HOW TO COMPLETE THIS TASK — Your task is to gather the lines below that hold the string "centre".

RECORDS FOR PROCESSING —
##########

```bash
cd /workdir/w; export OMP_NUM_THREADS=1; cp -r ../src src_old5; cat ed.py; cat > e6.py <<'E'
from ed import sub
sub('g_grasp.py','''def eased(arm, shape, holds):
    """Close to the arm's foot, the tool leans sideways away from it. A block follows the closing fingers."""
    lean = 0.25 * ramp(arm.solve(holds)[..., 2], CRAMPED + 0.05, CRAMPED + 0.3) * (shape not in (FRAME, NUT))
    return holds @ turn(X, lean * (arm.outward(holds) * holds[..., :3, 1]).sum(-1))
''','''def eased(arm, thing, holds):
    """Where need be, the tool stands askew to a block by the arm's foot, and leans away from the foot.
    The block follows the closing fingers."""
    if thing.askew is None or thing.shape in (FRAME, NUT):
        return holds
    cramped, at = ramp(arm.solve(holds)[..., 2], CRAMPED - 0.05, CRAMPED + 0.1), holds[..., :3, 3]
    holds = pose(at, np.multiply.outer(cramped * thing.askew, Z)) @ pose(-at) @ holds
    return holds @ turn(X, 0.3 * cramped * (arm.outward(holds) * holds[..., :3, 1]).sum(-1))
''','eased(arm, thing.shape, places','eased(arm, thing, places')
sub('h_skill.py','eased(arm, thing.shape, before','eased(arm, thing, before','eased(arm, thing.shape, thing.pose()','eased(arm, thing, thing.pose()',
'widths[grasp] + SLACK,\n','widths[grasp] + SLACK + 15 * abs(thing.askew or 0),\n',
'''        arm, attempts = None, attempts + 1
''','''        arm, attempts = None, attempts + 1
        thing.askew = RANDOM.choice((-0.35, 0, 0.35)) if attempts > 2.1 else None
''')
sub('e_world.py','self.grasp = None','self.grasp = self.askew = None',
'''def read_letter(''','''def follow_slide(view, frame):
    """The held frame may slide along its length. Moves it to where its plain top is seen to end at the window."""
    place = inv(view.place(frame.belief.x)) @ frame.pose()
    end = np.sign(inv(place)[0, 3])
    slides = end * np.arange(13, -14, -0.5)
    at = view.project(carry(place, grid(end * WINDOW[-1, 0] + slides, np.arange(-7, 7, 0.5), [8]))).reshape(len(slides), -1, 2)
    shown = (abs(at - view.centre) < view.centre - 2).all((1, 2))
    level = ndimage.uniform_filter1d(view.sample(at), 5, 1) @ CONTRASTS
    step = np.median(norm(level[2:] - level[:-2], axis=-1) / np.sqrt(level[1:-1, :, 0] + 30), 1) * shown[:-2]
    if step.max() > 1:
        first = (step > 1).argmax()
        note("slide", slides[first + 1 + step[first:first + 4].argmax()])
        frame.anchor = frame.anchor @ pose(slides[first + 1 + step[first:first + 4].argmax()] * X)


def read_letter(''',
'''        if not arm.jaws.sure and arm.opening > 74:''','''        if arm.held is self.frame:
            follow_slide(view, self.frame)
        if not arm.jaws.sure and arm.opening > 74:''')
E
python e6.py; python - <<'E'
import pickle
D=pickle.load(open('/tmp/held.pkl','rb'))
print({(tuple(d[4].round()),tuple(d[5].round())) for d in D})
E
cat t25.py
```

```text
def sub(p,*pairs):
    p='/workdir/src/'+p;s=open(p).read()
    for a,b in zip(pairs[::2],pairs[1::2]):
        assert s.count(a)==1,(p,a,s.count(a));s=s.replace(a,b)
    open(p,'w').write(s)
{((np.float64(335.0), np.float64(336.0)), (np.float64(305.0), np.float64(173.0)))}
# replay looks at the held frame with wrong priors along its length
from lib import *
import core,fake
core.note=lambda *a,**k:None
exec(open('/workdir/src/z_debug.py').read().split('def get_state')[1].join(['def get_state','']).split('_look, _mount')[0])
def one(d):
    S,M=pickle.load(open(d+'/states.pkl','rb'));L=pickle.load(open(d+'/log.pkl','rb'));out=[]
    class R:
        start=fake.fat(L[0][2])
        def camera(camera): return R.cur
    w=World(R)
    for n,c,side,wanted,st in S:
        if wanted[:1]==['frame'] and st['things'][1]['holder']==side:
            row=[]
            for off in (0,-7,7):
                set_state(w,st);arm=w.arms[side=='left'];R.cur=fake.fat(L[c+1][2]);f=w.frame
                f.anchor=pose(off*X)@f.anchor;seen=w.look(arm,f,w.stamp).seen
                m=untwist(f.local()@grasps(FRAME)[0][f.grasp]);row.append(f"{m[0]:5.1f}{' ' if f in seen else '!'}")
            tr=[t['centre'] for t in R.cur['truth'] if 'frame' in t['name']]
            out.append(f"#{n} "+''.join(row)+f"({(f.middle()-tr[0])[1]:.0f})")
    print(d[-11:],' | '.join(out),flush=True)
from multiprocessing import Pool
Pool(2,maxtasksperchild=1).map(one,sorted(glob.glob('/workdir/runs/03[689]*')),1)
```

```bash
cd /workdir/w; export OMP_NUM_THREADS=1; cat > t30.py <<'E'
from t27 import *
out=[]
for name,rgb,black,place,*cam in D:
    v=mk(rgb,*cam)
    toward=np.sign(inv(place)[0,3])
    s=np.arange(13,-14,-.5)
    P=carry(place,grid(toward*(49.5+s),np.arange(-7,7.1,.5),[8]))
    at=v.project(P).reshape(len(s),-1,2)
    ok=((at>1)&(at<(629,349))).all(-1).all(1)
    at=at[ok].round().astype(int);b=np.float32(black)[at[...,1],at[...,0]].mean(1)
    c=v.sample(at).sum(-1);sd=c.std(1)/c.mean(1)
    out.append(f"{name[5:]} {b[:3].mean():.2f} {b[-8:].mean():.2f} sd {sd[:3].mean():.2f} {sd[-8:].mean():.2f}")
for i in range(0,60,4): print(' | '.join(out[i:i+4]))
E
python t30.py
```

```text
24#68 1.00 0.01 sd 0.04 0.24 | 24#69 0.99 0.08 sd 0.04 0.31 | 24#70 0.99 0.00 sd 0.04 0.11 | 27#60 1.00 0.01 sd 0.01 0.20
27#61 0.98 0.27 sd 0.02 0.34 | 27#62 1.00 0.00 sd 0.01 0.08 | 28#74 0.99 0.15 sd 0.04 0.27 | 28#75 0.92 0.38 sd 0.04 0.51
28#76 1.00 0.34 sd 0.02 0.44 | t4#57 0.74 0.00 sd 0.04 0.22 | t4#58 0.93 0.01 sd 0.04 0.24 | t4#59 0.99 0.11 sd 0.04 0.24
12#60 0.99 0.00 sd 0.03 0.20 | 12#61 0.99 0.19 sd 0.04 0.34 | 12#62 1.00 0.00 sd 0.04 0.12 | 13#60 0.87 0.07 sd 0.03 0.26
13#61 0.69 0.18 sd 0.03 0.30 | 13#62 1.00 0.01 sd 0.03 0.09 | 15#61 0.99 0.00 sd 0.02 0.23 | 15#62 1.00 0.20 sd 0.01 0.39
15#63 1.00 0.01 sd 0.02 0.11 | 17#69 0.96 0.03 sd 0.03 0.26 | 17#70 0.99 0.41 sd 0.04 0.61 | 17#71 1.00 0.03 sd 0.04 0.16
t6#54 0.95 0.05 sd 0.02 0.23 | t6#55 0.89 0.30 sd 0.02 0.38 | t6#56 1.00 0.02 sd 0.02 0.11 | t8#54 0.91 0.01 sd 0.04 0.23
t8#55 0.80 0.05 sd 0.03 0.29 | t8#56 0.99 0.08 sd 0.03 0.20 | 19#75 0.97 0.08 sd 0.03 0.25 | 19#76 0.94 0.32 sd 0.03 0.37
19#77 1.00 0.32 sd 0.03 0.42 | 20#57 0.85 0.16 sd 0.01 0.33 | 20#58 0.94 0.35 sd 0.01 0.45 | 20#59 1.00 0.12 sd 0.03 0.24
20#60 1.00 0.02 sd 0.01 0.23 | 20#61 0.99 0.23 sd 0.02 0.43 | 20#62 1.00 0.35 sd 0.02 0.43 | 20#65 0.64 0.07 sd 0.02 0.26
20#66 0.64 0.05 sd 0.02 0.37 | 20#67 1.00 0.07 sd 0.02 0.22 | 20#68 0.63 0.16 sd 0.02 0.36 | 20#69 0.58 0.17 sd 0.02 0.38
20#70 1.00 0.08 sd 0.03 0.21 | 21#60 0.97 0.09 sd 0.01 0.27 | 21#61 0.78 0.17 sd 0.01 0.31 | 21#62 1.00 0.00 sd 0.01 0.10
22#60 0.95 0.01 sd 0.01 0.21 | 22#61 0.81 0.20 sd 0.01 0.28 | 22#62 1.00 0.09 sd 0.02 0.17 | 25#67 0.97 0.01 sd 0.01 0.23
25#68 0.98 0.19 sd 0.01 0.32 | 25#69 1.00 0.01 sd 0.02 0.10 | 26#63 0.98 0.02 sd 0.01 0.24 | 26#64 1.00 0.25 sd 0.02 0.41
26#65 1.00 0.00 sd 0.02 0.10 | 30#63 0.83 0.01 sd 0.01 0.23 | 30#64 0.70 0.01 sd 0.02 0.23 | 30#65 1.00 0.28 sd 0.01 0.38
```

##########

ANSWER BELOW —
    shown = (abs(at - view.centre) < view.centre - 2).all((1, 2))
            tr=[t['centre'] for t in R.cur['truth'] if 'frame' in t['name']]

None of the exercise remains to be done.